Minnekayev continued, “Apparently, we are now at war with the whole world.”

Ukraine President Volodymyr Zelenskiy turned Minnekaev’s threat into a call for more international assistance: “All the nations that, like us, believe in the victory of life over death must fight with us. They must help us, because we are the first in line. And who will come next?”

Moldova’s Foreign Ministry summoned the Russian ambassador to express “deep concern” over the comments on Transnistria, occupied by 1,500 Russian troops since the 1990s.

Up to now, Vladimir Putin had maintained the fiction that Russia was not seeking permanent occupation of Ukraine’s cities. The Kremlin refused further comment beyond Minnekaev’s statement on Friday, saying the Russian Defence Ministry is responsible for the “special operation” in Ukraine.

Ukrainian officials have warned of Russia’s intent from early in the invasion. On Thursday night, Zelenskiy said the Russians plan to “falsify” an “independence” referendum in areas it occupies, such as the Kherson and Zaporizhzhia regions.
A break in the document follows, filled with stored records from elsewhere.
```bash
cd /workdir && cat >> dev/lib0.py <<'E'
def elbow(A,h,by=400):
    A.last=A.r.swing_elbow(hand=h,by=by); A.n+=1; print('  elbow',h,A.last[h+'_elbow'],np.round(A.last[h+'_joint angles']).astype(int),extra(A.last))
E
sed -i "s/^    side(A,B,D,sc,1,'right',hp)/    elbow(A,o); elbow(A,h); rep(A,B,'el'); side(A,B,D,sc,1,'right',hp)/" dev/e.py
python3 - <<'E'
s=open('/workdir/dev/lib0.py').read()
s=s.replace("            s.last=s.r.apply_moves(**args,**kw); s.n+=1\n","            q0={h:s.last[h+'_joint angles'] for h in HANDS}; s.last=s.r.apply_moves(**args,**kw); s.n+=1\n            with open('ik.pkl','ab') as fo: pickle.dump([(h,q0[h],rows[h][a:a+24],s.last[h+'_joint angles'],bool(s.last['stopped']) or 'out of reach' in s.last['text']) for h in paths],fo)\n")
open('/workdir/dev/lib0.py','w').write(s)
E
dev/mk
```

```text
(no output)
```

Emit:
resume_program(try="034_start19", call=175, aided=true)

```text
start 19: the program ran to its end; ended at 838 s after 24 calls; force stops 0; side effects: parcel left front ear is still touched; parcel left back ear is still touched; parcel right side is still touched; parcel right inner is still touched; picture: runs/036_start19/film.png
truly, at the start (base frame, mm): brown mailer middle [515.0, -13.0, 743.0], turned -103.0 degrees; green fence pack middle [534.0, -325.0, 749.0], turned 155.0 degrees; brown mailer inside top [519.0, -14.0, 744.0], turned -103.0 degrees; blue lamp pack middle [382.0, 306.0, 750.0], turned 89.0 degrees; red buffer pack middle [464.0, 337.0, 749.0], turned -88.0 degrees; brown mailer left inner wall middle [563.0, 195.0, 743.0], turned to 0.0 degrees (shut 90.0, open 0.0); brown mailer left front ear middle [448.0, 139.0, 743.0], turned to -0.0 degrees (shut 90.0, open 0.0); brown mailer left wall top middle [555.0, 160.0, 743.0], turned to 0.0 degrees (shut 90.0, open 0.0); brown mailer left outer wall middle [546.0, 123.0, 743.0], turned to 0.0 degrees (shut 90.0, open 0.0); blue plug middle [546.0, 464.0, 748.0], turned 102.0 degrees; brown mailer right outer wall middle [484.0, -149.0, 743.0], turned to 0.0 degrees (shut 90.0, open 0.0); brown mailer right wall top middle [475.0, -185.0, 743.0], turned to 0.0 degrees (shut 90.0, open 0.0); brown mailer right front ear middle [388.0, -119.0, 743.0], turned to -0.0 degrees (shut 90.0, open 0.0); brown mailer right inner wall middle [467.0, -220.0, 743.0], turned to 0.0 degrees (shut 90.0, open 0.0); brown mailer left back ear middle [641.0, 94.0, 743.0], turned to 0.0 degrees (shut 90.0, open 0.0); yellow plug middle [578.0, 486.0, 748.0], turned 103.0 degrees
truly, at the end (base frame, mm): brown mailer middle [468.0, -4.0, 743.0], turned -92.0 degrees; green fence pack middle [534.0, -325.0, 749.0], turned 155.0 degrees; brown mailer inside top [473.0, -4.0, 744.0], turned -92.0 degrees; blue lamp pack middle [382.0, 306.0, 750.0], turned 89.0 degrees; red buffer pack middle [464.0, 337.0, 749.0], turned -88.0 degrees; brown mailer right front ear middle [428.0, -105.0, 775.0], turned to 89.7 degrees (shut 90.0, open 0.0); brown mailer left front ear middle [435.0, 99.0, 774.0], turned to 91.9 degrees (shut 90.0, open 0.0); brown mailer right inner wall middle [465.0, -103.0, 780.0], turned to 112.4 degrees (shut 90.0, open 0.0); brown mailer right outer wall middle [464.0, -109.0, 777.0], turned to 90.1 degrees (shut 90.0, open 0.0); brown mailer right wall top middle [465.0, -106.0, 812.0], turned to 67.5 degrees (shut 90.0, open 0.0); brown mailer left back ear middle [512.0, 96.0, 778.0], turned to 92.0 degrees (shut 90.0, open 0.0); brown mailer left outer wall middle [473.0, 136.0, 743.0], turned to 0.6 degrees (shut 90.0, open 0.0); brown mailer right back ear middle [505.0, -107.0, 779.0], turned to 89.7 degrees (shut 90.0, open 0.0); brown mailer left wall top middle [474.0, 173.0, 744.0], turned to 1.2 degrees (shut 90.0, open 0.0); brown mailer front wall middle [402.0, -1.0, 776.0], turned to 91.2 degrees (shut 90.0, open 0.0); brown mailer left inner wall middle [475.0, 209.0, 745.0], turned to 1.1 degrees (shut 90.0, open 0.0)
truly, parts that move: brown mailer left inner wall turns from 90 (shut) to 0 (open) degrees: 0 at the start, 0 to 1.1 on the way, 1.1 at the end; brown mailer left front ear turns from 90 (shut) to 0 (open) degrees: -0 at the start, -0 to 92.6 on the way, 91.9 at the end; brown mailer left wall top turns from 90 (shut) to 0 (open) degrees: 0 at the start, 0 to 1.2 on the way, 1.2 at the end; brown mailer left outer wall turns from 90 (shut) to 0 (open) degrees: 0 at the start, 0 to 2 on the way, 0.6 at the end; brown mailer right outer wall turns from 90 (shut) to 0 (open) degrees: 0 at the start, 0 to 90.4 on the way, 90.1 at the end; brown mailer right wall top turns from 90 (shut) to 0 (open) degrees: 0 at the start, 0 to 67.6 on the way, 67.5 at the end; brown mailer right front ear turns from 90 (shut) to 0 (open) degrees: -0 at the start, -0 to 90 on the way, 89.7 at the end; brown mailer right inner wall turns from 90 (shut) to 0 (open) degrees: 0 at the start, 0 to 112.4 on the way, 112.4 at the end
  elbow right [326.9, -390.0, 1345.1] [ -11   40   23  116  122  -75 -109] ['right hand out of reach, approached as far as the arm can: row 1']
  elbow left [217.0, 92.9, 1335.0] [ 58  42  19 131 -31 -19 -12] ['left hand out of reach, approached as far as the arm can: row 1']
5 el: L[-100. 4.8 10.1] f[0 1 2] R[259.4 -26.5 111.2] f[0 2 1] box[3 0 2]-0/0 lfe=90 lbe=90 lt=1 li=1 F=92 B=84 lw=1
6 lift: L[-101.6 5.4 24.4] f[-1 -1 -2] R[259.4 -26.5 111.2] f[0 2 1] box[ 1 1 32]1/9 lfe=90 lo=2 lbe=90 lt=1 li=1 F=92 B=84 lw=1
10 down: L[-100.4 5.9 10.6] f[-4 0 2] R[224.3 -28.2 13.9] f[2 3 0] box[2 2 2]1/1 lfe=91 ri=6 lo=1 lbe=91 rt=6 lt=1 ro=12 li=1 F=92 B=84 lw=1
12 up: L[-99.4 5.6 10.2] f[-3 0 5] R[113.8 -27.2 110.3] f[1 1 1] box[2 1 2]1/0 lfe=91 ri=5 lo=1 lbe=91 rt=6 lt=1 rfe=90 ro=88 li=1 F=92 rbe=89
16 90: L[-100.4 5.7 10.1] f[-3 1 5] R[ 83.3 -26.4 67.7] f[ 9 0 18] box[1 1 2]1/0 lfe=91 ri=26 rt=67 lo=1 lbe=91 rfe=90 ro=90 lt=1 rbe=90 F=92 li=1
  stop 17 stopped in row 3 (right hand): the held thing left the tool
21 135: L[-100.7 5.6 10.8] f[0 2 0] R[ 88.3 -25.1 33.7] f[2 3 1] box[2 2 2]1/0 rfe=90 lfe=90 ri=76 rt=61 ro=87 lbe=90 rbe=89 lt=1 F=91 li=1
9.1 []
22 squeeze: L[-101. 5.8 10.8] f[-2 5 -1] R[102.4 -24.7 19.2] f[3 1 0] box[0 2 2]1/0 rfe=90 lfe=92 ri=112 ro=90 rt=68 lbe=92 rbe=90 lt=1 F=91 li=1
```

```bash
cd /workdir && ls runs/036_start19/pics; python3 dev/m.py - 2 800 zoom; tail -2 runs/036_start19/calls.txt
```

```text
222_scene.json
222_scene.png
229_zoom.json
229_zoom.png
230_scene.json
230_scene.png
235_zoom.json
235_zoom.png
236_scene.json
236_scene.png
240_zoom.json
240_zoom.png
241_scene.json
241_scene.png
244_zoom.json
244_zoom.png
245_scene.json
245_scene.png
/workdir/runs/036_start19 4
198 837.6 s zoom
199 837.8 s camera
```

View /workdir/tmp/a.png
Russia’s only significant success so far has been occupation of a coastal corridor, including Kherson and Melitopol, in the south. Even then, the offensive has been unable to vanquish Mariupol at the eastern end of the 250-km (155-mile) strip along the Black Sea and Sea of Azov, or to approach Odesa at the western end.

Source: Institute for the Study of War

Did Russia Admit 20,000 Troops Killed or Missing

Even as Minnekaev was issuing his statement, the pro-Kremlin outlet Readovka was highlighting the problems with the Russian invasion, which failed in its initial phase to capture most of Ukraine and has now withdrawn from the north.

Quoting the Defense Ministry, the outlet posted on the Russian social media platform VK that 13,414 Russian troops have been killed, with 7,000 missing.

The total is close to Ukraine’s claim of almost 20,000 slain Russians.

Readovka, which later deleted the post, said 116 of 508 crew were killed when Russia’s Black Sea flagship Moskva sank on April 14, probably after it was struck by a Ukrainian missile. More than 100 crew are missing.

On Friday night the Russian Defense Ministry acknowledged one death and said 27 crew are missing, with 396 personnel rescued.

Another signal of persistent Russian difficulties came from Vladimir Putin on Thursday, when he postponed any attempt to overrun remaining areas of resistance in Mariupol, including the Azovstal steel works. The Russian leader indicated that forces will now pursue a siege to force surrender.